イベント・舞台挨拶

丸の内ピカデリー開業100周年企画「浪漫活弁シネマ ~映画『青春の夢いまいづこ』篇~」初日活弁披露&アフタートークショー

© 松竹イノベーション推進部

 登壇者:福山 潤、遊佐浩二

 7/13(土)に、丸の内ピカデリー開業100周年を記念したイベント「浪漫活弁シネマ~映画『青春の 夢いまいづこ』篇~」が、丸の内ピカデリー2にて開幕となった。当日は初日出演の福山 潤、遊佐浩二 圧巻の活弁披露の他 、アフタートークショーも行われ、満員の会場は大いに盛り上がり、熱気に包まれた。
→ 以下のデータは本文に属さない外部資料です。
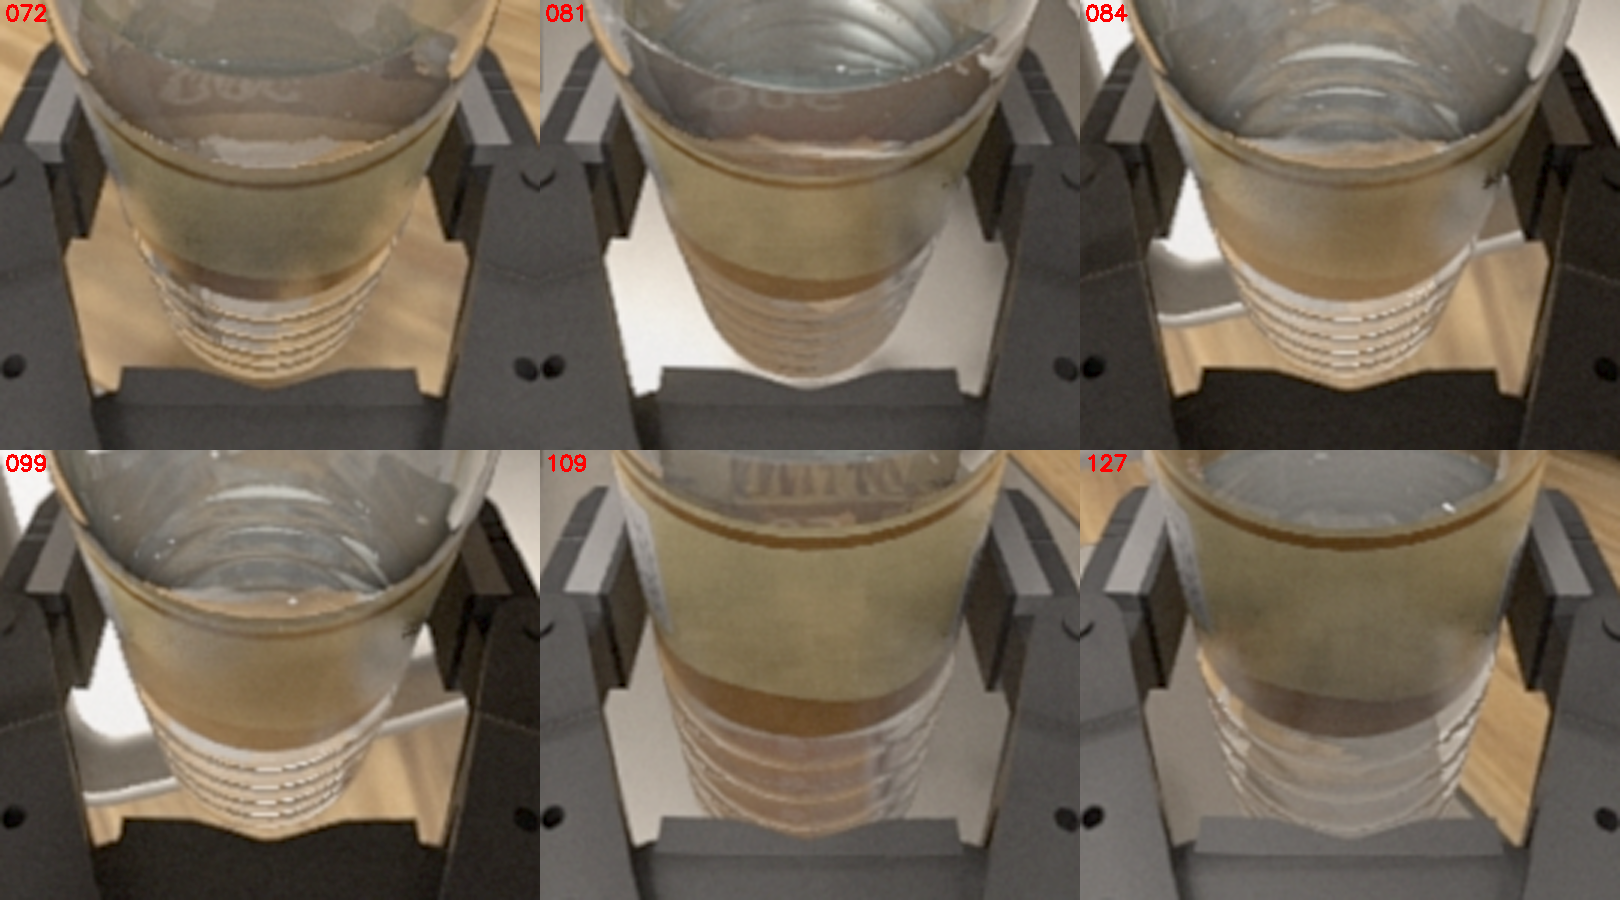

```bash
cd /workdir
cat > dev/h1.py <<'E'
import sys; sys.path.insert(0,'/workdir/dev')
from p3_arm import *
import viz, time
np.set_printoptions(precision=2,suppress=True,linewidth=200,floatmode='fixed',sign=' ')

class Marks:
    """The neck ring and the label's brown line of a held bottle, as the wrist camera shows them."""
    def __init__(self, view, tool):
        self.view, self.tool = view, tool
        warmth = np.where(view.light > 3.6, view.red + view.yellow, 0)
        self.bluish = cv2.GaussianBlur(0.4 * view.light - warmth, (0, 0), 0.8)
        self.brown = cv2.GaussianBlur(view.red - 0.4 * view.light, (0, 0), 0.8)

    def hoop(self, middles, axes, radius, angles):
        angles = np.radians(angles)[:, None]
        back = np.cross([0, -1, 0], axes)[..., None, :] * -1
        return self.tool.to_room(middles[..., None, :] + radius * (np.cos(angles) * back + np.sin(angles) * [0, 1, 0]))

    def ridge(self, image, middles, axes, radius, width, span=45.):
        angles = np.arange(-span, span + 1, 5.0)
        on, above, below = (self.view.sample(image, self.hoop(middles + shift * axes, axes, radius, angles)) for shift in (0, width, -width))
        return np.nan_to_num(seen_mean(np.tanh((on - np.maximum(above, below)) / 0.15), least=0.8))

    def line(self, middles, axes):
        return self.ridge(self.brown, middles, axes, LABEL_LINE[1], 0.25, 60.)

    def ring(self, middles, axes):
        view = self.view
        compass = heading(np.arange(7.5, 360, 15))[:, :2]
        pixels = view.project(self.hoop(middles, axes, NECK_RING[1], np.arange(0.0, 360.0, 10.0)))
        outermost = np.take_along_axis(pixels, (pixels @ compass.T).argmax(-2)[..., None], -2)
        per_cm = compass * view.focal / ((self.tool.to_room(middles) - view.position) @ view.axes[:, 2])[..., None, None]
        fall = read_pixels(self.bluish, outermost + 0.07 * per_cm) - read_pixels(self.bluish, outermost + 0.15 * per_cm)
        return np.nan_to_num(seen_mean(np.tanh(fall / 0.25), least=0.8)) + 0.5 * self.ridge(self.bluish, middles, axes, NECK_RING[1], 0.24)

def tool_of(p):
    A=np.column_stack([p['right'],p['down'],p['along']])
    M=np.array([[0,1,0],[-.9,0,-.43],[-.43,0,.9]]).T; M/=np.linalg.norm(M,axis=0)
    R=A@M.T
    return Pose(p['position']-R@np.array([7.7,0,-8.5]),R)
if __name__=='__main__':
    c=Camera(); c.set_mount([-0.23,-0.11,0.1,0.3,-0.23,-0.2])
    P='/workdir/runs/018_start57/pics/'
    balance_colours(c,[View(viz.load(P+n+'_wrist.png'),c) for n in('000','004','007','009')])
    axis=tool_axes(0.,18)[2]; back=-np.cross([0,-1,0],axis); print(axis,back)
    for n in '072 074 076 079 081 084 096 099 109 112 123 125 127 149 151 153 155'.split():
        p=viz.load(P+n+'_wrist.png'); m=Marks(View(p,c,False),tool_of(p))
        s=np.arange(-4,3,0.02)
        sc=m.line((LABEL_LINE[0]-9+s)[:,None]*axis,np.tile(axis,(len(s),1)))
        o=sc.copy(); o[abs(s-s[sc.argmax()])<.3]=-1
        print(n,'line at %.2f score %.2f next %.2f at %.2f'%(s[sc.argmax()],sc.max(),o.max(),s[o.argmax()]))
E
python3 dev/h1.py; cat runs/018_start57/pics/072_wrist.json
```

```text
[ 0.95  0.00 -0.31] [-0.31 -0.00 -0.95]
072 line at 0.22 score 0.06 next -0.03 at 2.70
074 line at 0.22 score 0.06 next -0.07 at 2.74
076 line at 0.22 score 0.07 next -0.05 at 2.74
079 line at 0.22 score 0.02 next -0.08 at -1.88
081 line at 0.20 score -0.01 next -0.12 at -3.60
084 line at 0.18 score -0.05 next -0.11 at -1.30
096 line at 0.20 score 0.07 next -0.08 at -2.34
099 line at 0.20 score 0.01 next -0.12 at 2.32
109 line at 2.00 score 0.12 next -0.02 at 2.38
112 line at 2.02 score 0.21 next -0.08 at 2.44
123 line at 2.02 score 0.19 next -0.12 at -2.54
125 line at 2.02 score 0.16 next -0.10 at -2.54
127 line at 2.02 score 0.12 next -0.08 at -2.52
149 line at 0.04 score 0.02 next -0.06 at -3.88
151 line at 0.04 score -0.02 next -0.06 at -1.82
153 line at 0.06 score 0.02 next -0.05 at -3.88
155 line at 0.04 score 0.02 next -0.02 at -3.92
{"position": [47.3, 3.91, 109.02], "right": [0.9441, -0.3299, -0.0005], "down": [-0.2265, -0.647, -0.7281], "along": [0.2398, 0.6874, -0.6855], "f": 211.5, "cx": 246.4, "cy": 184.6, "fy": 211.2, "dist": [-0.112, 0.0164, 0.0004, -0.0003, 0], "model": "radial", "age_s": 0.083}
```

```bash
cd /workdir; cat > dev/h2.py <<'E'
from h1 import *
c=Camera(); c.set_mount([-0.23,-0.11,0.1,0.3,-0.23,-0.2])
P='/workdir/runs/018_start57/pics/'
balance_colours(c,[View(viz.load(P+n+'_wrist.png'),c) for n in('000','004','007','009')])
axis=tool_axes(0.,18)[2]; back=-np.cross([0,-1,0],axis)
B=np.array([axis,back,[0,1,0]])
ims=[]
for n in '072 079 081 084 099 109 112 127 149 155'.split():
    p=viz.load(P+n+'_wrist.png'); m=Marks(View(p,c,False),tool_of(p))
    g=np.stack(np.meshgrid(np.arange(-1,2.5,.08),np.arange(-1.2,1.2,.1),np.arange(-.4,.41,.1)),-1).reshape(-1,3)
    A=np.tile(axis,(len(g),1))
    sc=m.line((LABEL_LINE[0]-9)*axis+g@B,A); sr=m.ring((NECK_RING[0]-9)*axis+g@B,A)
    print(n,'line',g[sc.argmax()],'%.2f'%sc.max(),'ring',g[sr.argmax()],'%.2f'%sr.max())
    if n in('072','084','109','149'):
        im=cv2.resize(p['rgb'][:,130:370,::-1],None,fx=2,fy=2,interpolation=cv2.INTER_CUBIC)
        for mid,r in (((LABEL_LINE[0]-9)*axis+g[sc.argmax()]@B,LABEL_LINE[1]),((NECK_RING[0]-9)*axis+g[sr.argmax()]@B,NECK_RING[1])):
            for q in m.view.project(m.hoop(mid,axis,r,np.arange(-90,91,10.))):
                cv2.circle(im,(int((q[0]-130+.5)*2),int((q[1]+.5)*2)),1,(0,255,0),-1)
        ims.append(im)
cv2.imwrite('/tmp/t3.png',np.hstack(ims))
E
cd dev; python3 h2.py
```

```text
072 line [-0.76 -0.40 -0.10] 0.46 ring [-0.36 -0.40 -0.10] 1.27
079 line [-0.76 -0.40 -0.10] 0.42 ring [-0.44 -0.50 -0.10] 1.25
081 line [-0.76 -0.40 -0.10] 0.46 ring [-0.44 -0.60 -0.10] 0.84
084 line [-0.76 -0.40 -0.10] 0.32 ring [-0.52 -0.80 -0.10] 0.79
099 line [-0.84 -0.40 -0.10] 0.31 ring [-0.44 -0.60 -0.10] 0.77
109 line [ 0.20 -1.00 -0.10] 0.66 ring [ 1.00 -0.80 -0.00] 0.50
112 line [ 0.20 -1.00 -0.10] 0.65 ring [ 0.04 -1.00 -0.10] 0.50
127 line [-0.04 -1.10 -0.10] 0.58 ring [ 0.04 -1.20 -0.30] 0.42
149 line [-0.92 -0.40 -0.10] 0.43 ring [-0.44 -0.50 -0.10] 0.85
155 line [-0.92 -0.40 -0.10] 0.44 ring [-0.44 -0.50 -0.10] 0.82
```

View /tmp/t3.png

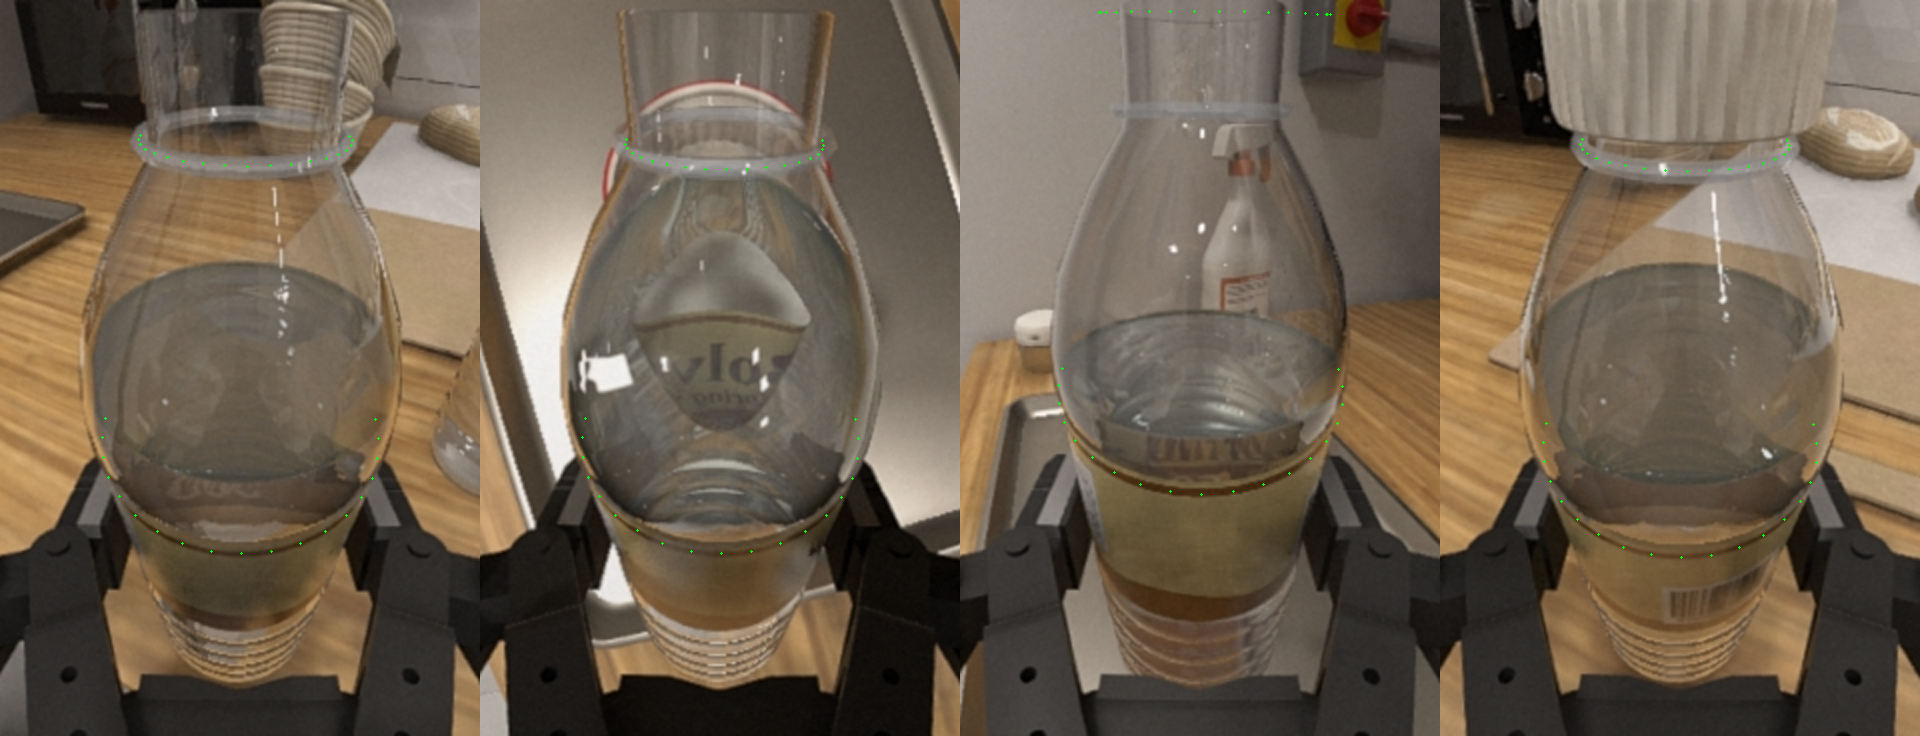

 この日登壇の福山 潤、遊佐浩二がスクリーン上手から登壇。上手と下手の両方に設置してある司会代にスタンバイし、小津安二郎監督の無声映画の名作『青春の夢いまいづこ』の前説が始まった。前説ラストの「浪漫活弁シネマ『青春の夢いまいづこ』!!!」というタイトルコールに合わせて、映画本編がスタート。活弁披露開始した。

■一人13~17役を演じる分ける圧巻の活弁披露!

 1932年(昭和7年)に公開された、小津安二郎第25作目・29歳の監督作品である映画『青春の夢いまいづこ』。会社を経営する父を持ち裕福な学生であったが、突然の父親の死により学生時代を奪われ若社長となる堀野哲夫。学生時代からの友人であるが、華やかな性質の堀野と対照的に寡黙で不器用に生きる苦学生の斎木太一郎。この物語は二人の男をめぐる人間模様をコメディカルに描いた作品。
 福山潤は斎木太一郎、語り部、お繁役など全13役、遊佐浩二は堀野哲夫をはじめ悪友・熊田、島崎 ほか花嫁候補のユリ子役など全17役と、ナレーションを含めた老若男女の数多の役を2人だけで演じ切った。声で演じるプロフェッショナルの二人が、さすがの力量で演じ分けるさまはまさに圧巻。会場の観客が思わず息を飲むような緊迫感あふれる掛け合いが、情緒溢れるモノクロの無声映画に合わせて披露され、約90分間の本編終了後には熱気に包まれた会場で拍手喝采が鳴り響いた。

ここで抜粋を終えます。